Cortesía del abogado y periodista César Augusto Ames Angeles. Crónica publicada por el Diario de Chimbote, Perú, por su editor Manuel López Inga.Chimbote es un puerto cuyo mar ha sido deborado la industria de harina de pescado. Un documento para la reflexión y la necesidad de impulsar la integración real de los países andinos. Un crónica para y por el nuevo periodismo. No al chauvinismo. JZA
El roto, escribe: Nicolás Augusto González
(1903), Chile
Don Manuel Puelma Tupper, escritor chileno, muy conocido, se
expresa, al hablar de su pueblo, en estos términos: “El roto no tiene necesidad
de cosa alguna: él vive sin economía, sin hogar, sin otro vestido que el que
lleva consigo. El roto jamás hace lavar una camisa. El sábado en la tarde,
después del ajuste, el roto compra una camisa nueva, que arroja el sábado
siguiente para comprar otra. El roto no tiene familia. Si se llegase a decir a
uno de ellos: ¿Quieres acompañarme para Panamá, para Montevideo, para el fin
del mundo? ¡Sí quiero! respondería inmediatamente.
“El roto es triste. No ama la vida, pero tampoco desea la
muerte. Todo cuanto gana lo gasta en la taberna; se casa, tiene muchos hijos,
que mueren casi todos por falta de higiene, y los que sobreviven son
melancólicos por la vida que llevan. A la primera señal de guerra el roto se anima
y se hace soldado, y un buen soldado vigoroso y resistente. La pereza, sin
embargo, y la borrachera, conservan al roto en estado de ignorancia completa”.

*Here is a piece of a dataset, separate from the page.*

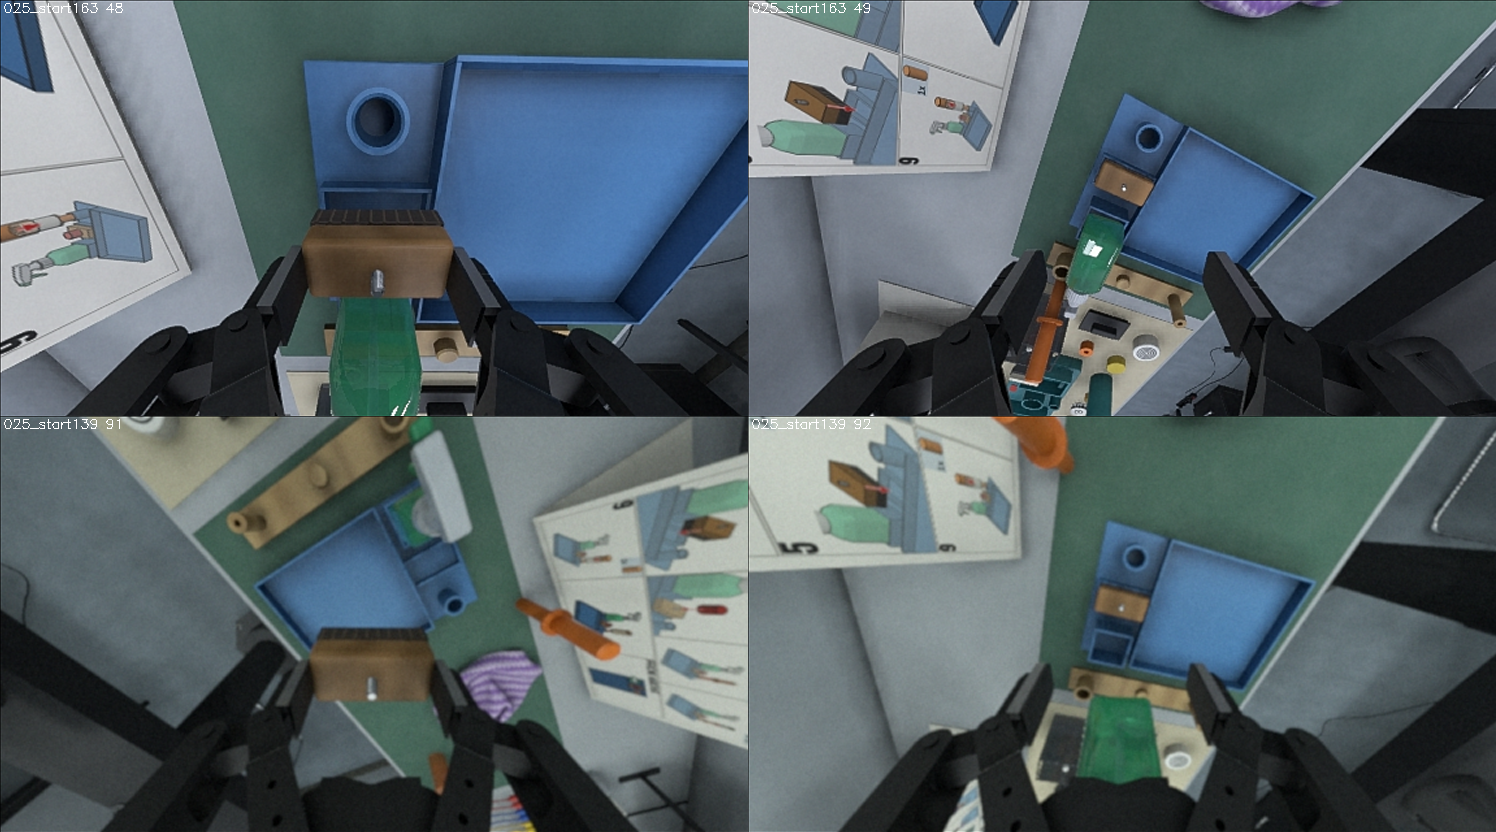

¿De dónde proviene ese instinto guerrero de los rotos? De su
amor al robo, de su sed de sangre; (Puelma Tupper se olvidó de decir que por
tal razón el roto es ladrón y asesino)
No es, por eso, de extrañar que al primer grito de guerra
contra el Perú, miles de rotos se alistaron en el ejército que debía invadir a
este país. Veían, en perspectiva, un pueblo rico al cual poder saquear;
ciudades de las que habían oído hablar siempre con entusiasmo; mujeres de
maravillosa hermosura, viñedos de fama universal, y más que el valor
inconsciente de la brutalidad, los arrastró a la guerra el ansia de todo eso,
tan desconocido para ellos, como el supuesto Dorado para los conquistadores.
Era “aquel un pueblo que estaba muriendo por el exceso de
alcohol”, dice Bellesort en su precioso libro premiado por la academia francesa
en 1899, y titulado: La joven América (Chile y Bolivia).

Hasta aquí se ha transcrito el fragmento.